Lo sguardo delicato e insieme potente, che Lizzola rivolge alla fragilità, offre un punto di vista originale e risuona perfettamente con la nostra proposta eco-biografica del counseling, in cui viene accolta la narrazione di sé, dei propri frammenti di vita, anche quelli connotati dalla fragilità, entro una visione ecologica, in cui tutte le parti di sé trovano spazio e accoglienza nell’ascolto autentico e nella ricerca di possibilità di senso e di ri-nascita.

La proposta di Lizzola consiste nell’accettare di vivere la fragilità, di cui tutti facciamo esperienza come esseri umani, e poterla trasformare anche come occasione generativa per aprirci al nuovo e all’inedito. Si tratta di affidarsi all’altro in una relazione autentica, nella quale, anche precarietà e incertezza, non solo vengono accolte ma possono diventare terreno fertile al nuovo.

A partire da varie esperienze di pratiche nuove nell’ambito sociale, questo libro offre una testimonianza viva di come, in un tempo di incertezza, sia importante rendere possibile, la narrazione del passato, rendere desiderabile il futuro e vivere intensamente il presente nell’attesa di futuro.

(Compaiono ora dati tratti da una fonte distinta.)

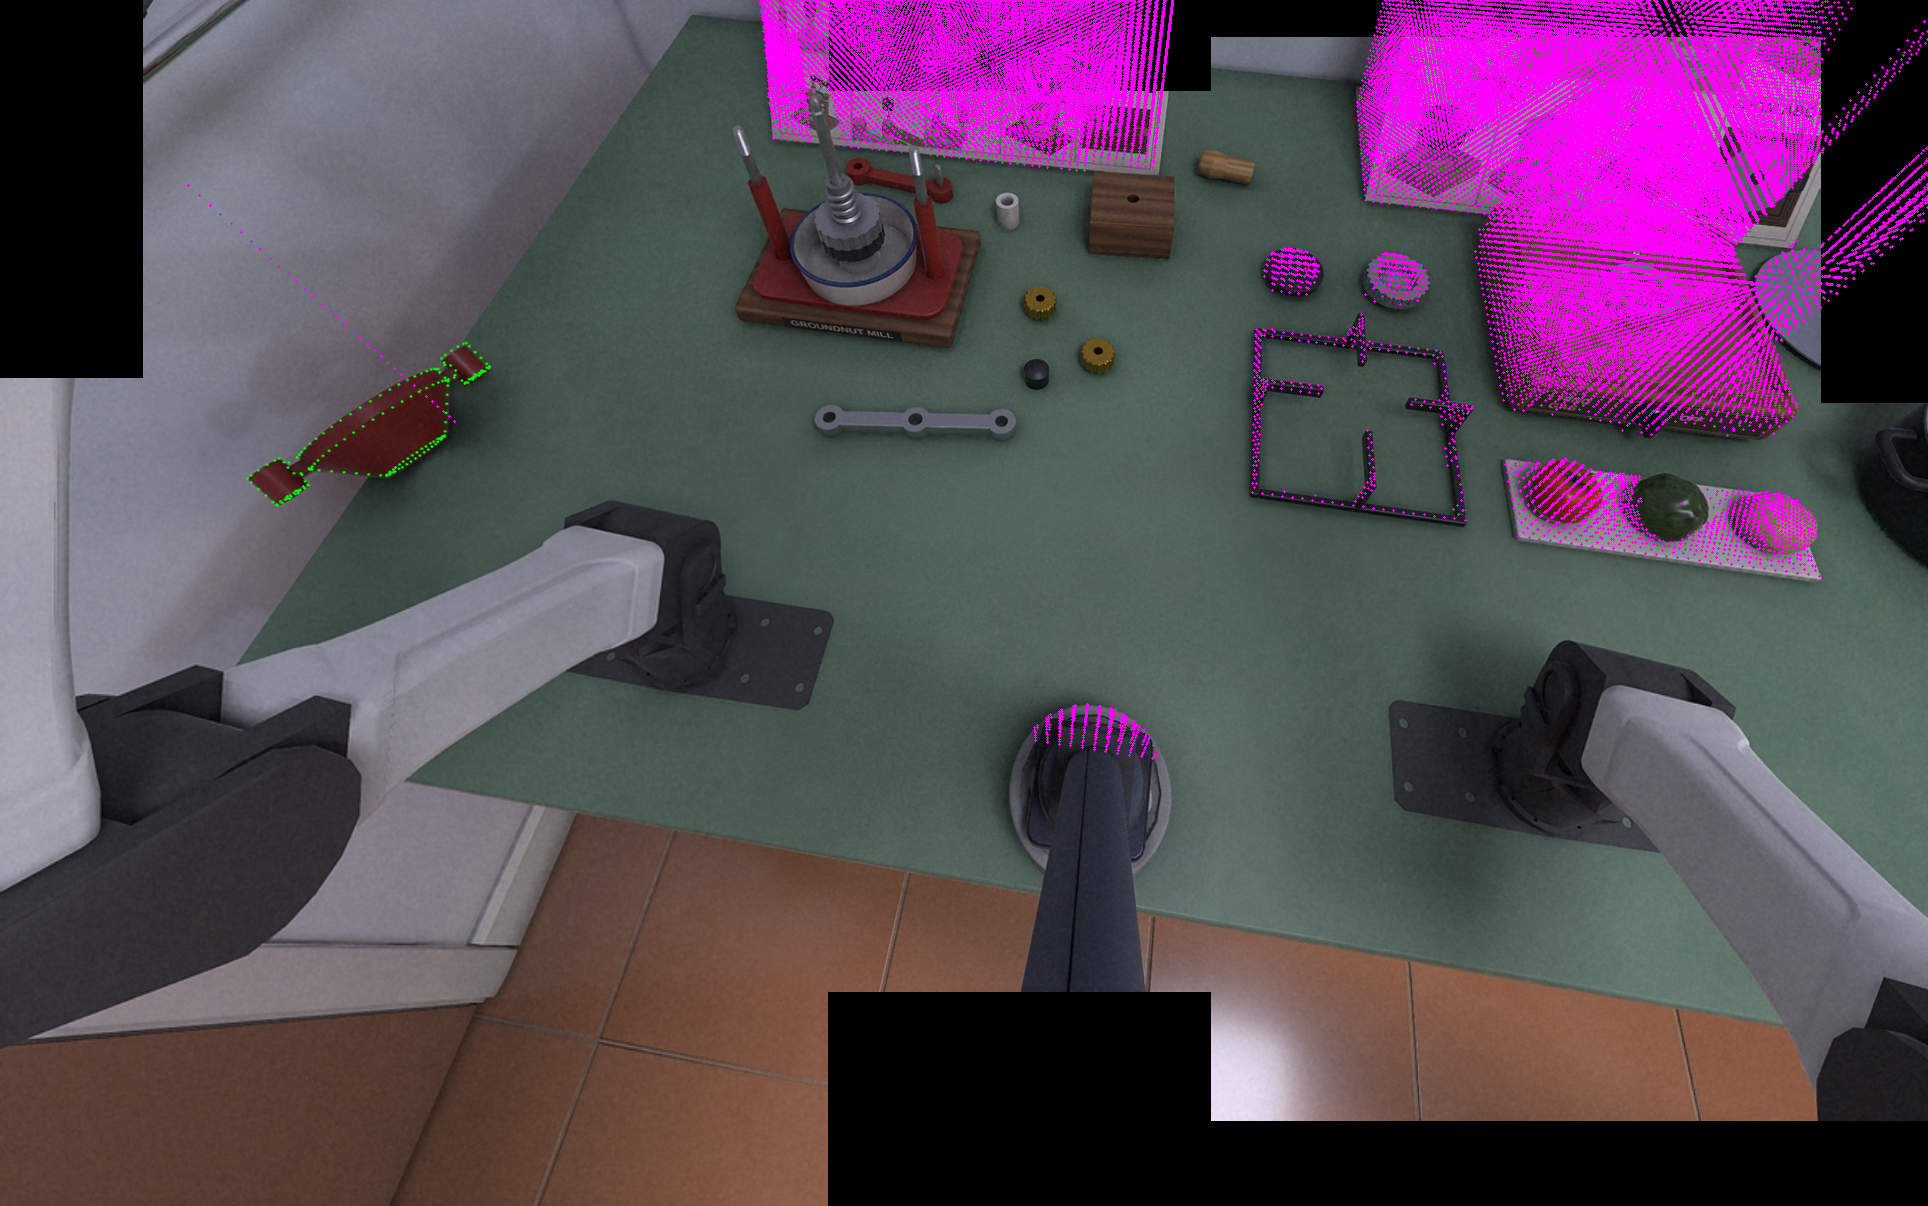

Viviamo in un tempo di “passaggio”, scrive Lizzola, “un tempo nel quale siamo avviati a delineare una forma di convivenza nuova”, un tempo “in cui il valore dei gesti e delle cose è in movimento, ciò che è giusto e ciò che è sbagliato non è più chiaro come prima.”

È un vero e proprio invito quello che ci viene rivolto in questo libro a provare, pur inciampando, non negando la fatica e assumendo il rischio, a guardare con fiducia, creatività, immaginazione e responsabilità agli orizzonti fecondi del futuro: anche se non sono più definiti come prima, è possible recuperare la capacità di “provare vita nuova”, di dare forma nuova alle nostre comunità, di aprirsi e fare spazio a nuove pratiche nella vita comune. Assumere la fragilità significa necessariamente aprirsi al desiderio di nuovo, ad una nuova relazione con la fragilità stessa, in cui essa possa diventare non solo sopportabile ma addirittura abitabile, perché la vita è possibile anche in condizioni di estrema debolezza.   

Un invito all’affidarsi al cambiamento e alla trasformazione del nostro vivere in comunità, a partire da ciascuno, basandoci sull’ascolto dell’altro con cuore pensante, stando riflessivamente dentro l’incontro con l’altro e restando sulla soglia senza soluzioni preconfezionate ma co-costruite. Questo processo può condurre ad una rivisitazione del potere, non più inteso come controllo e possesso, ma come apertura del possibile, come riapertura delle possibilità del nuovo.

Il cambiamento può, così, essere assunto responsabilmente e liberamente. Sembra paradossale ma si tratta di vivere le responsabilità come una libera scelta e non come un peso opprimente, dettato dalla necessità.